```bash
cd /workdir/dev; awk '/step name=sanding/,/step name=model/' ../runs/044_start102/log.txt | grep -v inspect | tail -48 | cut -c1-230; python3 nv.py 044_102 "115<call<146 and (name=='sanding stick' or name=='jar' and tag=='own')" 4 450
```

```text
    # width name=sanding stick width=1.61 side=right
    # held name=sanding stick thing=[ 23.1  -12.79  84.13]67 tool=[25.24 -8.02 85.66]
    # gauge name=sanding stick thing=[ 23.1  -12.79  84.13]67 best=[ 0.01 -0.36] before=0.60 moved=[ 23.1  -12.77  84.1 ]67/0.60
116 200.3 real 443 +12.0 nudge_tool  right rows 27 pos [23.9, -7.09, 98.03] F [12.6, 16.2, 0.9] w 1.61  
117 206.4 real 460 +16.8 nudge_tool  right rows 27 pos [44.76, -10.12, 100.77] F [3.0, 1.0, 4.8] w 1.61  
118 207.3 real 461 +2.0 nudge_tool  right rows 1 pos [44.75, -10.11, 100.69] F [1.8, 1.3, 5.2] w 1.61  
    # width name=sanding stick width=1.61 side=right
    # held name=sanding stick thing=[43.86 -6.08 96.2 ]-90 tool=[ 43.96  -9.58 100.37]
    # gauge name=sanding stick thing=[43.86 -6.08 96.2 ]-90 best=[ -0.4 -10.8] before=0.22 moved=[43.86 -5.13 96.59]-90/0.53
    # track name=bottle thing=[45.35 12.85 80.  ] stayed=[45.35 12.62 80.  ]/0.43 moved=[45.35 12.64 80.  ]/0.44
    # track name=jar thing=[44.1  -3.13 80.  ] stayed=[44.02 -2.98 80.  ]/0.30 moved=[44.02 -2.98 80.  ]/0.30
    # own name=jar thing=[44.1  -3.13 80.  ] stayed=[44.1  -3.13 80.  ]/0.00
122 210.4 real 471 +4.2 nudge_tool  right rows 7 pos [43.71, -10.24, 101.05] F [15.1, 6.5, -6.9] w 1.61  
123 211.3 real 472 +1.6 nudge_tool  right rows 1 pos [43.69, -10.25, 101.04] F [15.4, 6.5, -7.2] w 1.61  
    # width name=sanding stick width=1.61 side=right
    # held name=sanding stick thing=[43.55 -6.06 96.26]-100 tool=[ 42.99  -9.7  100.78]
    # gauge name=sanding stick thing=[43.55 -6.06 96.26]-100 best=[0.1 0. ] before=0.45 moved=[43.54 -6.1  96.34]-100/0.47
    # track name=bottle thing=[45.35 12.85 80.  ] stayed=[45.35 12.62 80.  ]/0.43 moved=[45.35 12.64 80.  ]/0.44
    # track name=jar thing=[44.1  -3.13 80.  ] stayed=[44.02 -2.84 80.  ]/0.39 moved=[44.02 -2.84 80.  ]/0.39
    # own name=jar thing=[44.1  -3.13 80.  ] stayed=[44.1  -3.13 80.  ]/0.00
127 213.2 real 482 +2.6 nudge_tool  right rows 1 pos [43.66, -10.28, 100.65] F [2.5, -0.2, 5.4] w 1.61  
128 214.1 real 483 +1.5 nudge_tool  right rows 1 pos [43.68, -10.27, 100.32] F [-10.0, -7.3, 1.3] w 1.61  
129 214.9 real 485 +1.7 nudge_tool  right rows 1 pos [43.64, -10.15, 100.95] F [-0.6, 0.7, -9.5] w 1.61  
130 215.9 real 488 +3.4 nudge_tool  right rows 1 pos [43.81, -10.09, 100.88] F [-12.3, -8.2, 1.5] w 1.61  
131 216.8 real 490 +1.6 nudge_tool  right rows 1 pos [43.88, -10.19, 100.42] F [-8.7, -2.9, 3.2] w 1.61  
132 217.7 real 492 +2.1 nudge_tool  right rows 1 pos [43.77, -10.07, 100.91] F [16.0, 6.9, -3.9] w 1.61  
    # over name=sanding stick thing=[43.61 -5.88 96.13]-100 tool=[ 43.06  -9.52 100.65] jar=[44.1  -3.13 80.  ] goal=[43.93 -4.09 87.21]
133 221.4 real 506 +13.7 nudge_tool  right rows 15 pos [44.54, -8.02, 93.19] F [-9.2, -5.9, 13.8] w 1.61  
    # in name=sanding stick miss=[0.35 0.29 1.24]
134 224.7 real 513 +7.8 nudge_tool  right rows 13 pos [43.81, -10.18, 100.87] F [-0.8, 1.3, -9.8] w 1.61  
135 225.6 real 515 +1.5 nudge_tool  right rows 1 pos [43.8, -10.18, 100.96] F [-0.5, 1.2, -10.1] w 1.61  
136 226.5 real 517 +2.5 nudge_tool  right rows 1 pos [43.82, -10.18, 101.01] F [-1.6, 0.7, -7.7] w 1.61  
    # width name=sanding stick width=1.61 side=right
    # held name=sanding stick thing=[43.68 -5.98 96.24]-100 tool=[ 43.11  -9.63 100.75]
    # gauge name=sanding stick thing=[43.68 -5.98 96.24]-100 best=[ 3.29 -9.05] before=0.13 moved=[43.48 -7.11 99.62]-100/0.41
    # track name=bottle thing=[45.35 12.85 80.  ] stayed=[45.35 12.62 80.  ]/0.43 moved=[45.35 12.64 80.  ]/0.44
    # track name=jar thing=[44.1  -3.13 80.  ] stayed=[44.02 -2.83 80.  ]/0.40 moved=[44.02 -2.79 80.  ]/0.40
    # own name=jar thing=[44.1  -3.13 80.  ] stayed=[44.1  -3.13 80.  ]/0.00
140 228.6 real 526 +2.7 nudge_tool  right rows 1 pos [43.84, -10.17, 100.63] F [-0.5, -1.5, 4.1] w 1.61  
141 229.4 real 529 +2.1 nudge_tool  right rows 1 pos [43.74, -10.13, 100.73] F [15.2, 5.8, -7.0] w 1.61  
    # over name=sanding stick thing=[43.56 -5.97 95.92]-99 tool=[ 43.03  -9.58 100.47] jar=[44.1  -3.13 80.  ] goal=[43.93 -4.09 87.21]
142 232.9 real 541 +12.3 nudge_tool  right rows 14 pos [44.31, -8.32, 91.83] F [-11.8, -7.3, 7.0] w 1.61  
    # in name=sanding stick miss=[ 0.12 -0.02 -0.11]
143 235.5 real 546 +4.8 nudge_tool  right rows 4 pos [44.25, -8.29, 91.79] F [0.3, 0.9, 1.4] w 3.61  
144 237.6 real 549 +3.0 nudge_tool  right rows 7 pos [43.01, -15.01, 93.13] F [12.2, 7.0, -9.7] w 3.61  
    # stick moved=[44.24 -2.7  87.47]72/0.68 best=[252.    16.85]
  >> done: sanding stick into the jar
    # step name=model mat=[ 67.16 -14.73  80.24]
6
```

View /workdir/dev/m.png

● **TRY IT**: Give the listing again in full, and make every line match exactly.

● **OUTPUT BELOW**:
```bash
cd /workdir/dev; awk '/step name=sanding/,/step name=model/' ../runs/044_start102/log.txt | grep -v inspect | tail -48 | cut -c1-230; python3 nv.py 044_102 "115<call<146 and (name=='sanding stick' or name=='jar' and tag=='own')" 4 450
```

```text
    # width name=sanding stick width=1.61 side=right
    # held name=sanding stick thing=[ 23.1  -12.79  84.13]67 tool=[25.24 -8.02 85.66]
    # gauge name=sanding stick thing=[ 23.1  -12.79  84.13]67 best=[ 0.01 -0.36] before=0.60 moved=[ 23.1  -12.77  84.1 ]67/0.60
116 200.3 real 443 +12.0 nudge_tool  right rows 27 pos [23.9, -7.09, 98.03] F [12.6, 16.2, 0.9] w 1.61  
117 206.4 real 460 +16.8 nudge_tool  right rows 27 pos [44.76, -10.12, 100.77] F [3.0, 1.0, 4.8] w 1.61  
118 207.3 real 461 +2.0 nudge_tool  right rows 1 pos [44.75, -10.11, 100.69] F [1.8, 1.3, 5.2] w 1.61  
    # width name=sanding stick width=1.61 side=right
    # held name=sanding stick thing=[43.86 -6.08 96.2 ]-90 tool=[ 43.96  -9.58 100.37]
    # gauge name=sanding stick thing=[43.86 -6.08 96.2 ]-90 best=[ -0.4 -10.8] before=0.22 moved=[43.86 -5.13 96.59]-90/0.53
    # track name=bottle thing=[45.35 12.85 80.  ] stayed=[45.35 12.62 80.  ]/0.43 moved=[45.35 12.64 80.  ]/0.44
    # track name=jar thing=[44.1  -3.13 80.  ] stayed=[44.02 -2.98 80.  ]/0.30 moved=[44.02 -2.98 80.  ]/0.30
    # own name=jar thing=[44.1  -3.13 80.  ] stayed=[44.1  -3.13 80.  ]/0.00
122 210.4 real 471 +4.2 nudge_tool  right rows 7 pos [43.71, -10.24, 101.05] F [15.1, 6.5, -6.9] w 1.61  
123 211.3 real 472 +1.6 nudge_tool  right rows 1 pos [43.69, -10.25, 101.04] F [15.4, 6.5, -7.2] w 1.61  
    # width name=sanding stick width=1.61 side=right
    # held name=sanding stick thing=[43.55 -6.06 96.26]-100 tool=[ 42.99  -9.7  100.78]
    # gauge name=sanding stick thing=[43.55 -6.06 96.26]-100 best=[0.1 0. ] before=0.45 moved=[43.54 -6.1  96.34]-100/0.47
    # track name=bottle thing=[45.35 12.85 80.  ] stayed=[45.35 12.62 80.  ]/0.43 moved=[45.35 12.64 80.  ]/0.44
    # track name=jar thing=[44.1  -3.13 80.  ] stayed=[44.02 -2.84 80.  ]/0.39 moved=[44.02 -2.84 80.  ]/0.39
    # own name=jar thing=[44.1  -3.13 80.  ] stayed=[44.1  -3.13 80.  ]/0.00
127 213.2 real 482 +2.6 nudge_tool  right rows 1 pos [43.66, -10.28, 100.65] F [2.5, -0.2, 5.4] w 1.61  
128 214.1 real 483 +1.5 nudge_tool  right rows 1 pos [43.68, -10.27, 100.32] F [-10.0, -7.3, 1.3] w 1.61  
129 214.9 real 485 +1.7 nudge_tool  right rows 1 pos [43.64, -10.15, 100.95] F [-0.6, 0.7, -9.5] w 1.61  
130 215.9 real 488 +3.4 nudge_tool  right rows 1 pos [43.81, -10.09, 100.88] F [-12.3, -8.2, 1.5] w 1.61  
131 216.8 real 490 +1.6 nudge_tool  right rows 1 pos [43.88, -10.19, 100.42] F [-8.7, -2.9, 3.2] w 1.61  
132 217.7 real 492 +2.1 nudge_tool  right rows 1 pos [43.77, -10.07, 100.91] F [16.0, 6.9, -3.9] w 1.61  
    # over name=sanding stick thing=[43.61 -5.88 96.13]-100 tool=[ 43.06  -9.52 100.65] jar=[44.1  -3.13 80.  ] goal=[43.93 -4.09 87.21]
133 221.4 real 506 +13.7 nudge_tool  right rows 15 pos [44.54, -8.02, 93.19] F [-9.2, -5.9, 13.8] w 1.61  
    # in name=sanding stick miss=[0.35 0.29 1.24]
134 224.7 real 513 +7.8 nudge_tool  right rows 13 pos [43.81, -10.18, 100.87] F [-0.8, 1.3, -9.8] w 1.61  
135 225.6 real 515 +1.5 nudge_tool  right rows 1 pos [43.8, -10.18, 100.96] F [-0.5, 1.2, -10.1] w 1.61  
136 226.5 real 517 +2.5 nudge_tool  right rows 1 pos [43.82, -10.18, 101.01] F [-1.6, 0.7, -7.7] w 1.61  
    # width name=sanding stick width=1.61 side=right
    # held name=sanding stick thing=[43.68 -5.98 96.24]-100 tool=[ 43.11  -9.63 100.75]
    # gauge name=sanding stick thing=[43.68 -5.98 96.24]-100 best=[ 3.29 -9.05] before=0.13 moved=[43.48 -7.11 99.62]-100/0.41
    # track name=bottle thing=[45.35 12.85 80.  ] stayed=[45.35 12.62 80.  ]/0.43 moved=[45.35 12.64 80.  ]/0.44
    # track name=jar thing=[44.1  -3.13 80.  ] stayed=[44.02 -2.83 80.  ]/0.40 moved=[44.02 -2.79 80.  ]/0.40
    # own name=jar thing=[44.1  -3.13 80.  ] stayed=[44.1  -3.13 80.  ]/0.00
140 228.6 real 526 +2.7 nudge_tool  right rows 1 pos [43.84, -10.17, 100.63] F [-0.5, -1.5, 4.1] w 1.61  
141 229.4 real 529 +2.1 nudge_tool  right rows 1 pos [43.74, -10.13, 100.73] F [15.2, 5.8, -7.0] w 1.61  
    # over name=sanding stick thing=[43.56 -5.97 95.92]-99 tool=[ 43.03  -9.58 100.47] jar=[44.1  -3.13 80.  ] goal=[43.93 -4.09 87.21]
142 232.9 real 541 +12.3 nudge_tool  right rows 14 pos [44.31, -8.32, 91.83] F [-11.8, -7.3, 7.0] w 1.61  
    # in name=sanding stick miss=[ 0.12 -0.02 -0.11]
143 235.5 real 546 +4.8 nudge_tool  right rows 4 pos [44.25, -8.29, 91.79] F [0.3, 0.9, 1.4] w 3.61  
144 237.6 real 549 +3.0 nudge_tool  right rows 7 pos [43.01, -15.01, 93.13] F [12.2, 7.0, -9.7] w 3.61  
    # stick moved=[44.24 -2.7  87.47]72/0.68 best=[252.    16.85]
  >> done: sanding stick into the jar
    # step name=model mat=[ 67.16 -14.73  80.24]
6
```

View /workdir/dev/m.png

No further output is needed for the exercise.